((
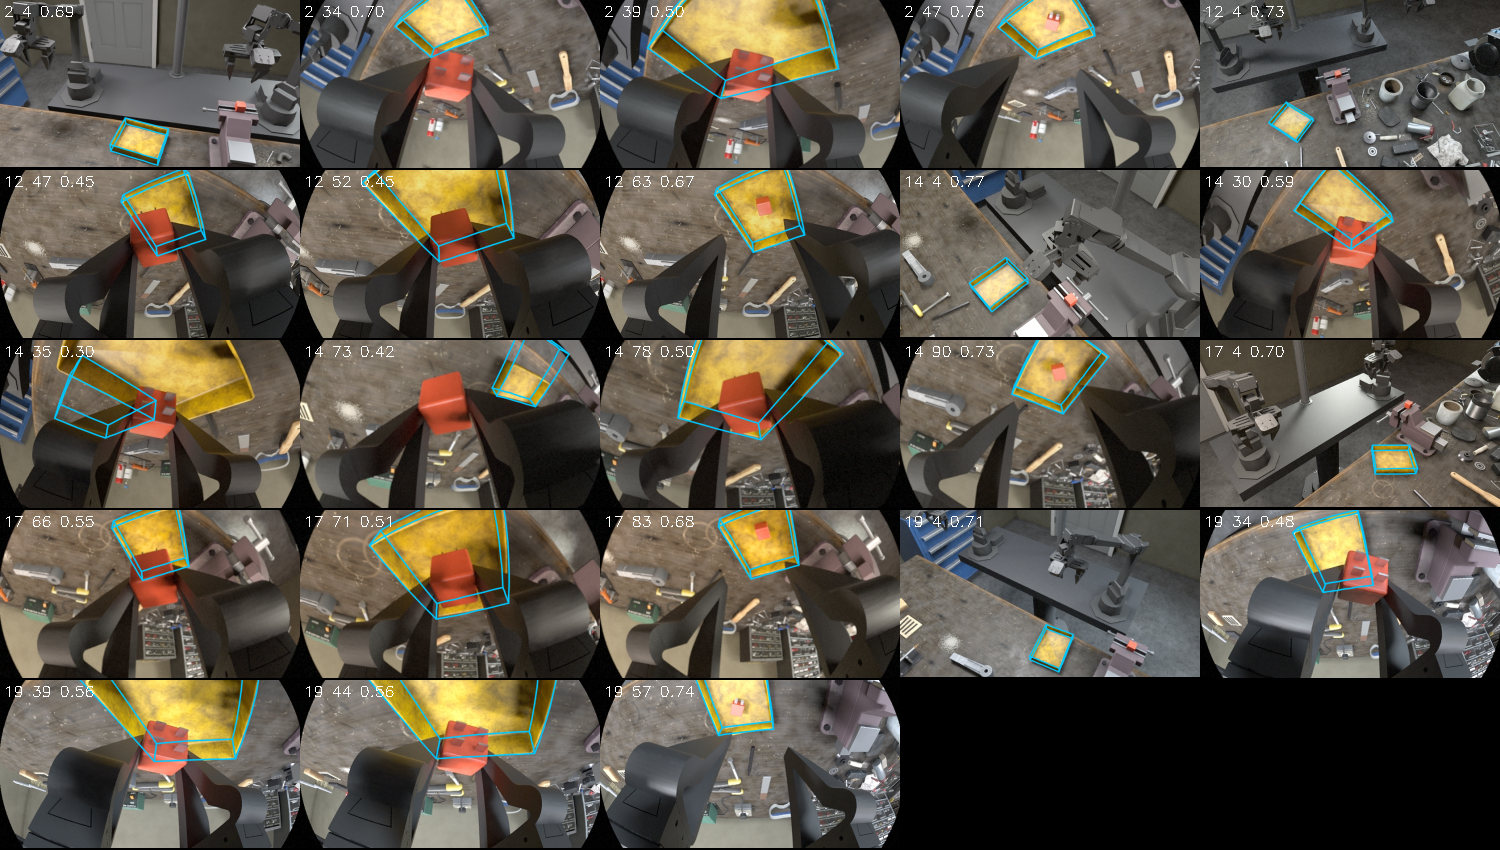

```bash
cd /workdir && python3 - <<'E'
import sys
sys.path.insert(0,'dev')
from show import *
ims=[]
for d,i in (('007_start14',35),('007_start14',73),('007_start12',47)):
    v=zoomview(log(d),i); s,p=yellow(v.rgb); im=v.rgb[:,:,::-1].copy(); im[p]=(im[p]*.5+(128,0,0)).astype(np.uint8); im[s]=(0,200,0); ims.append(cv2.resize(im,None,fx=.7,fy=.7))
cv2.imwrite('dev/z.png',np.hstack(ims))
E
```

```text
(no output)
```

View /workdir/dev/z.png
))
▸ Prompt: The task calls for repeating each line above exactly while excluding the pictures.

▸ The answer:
```bash
cd /workdir && python3 - <<'E'
import sys
sys.path.insert(0,'dev')
from show import *
ims=[]
for d,i in (('007_start14',35),('007_start14',73),('007_start12',47)):
    v=zoomview(log(d),i); s,p=yellow(v.rgb); im=v.rgb[:,:,::-1].copy(); im[p]=(im[p]*.5+(128,0,0)).astype(np.uint8); im[s]=(0,200,0); ims.append(cv2.resize(im,None,fx=.7,fy=.7))
cv2.imwrite('dev/z.png',np.hstack(ims))
E
```

```text
(no output)
```

View /workdir/dev/z.png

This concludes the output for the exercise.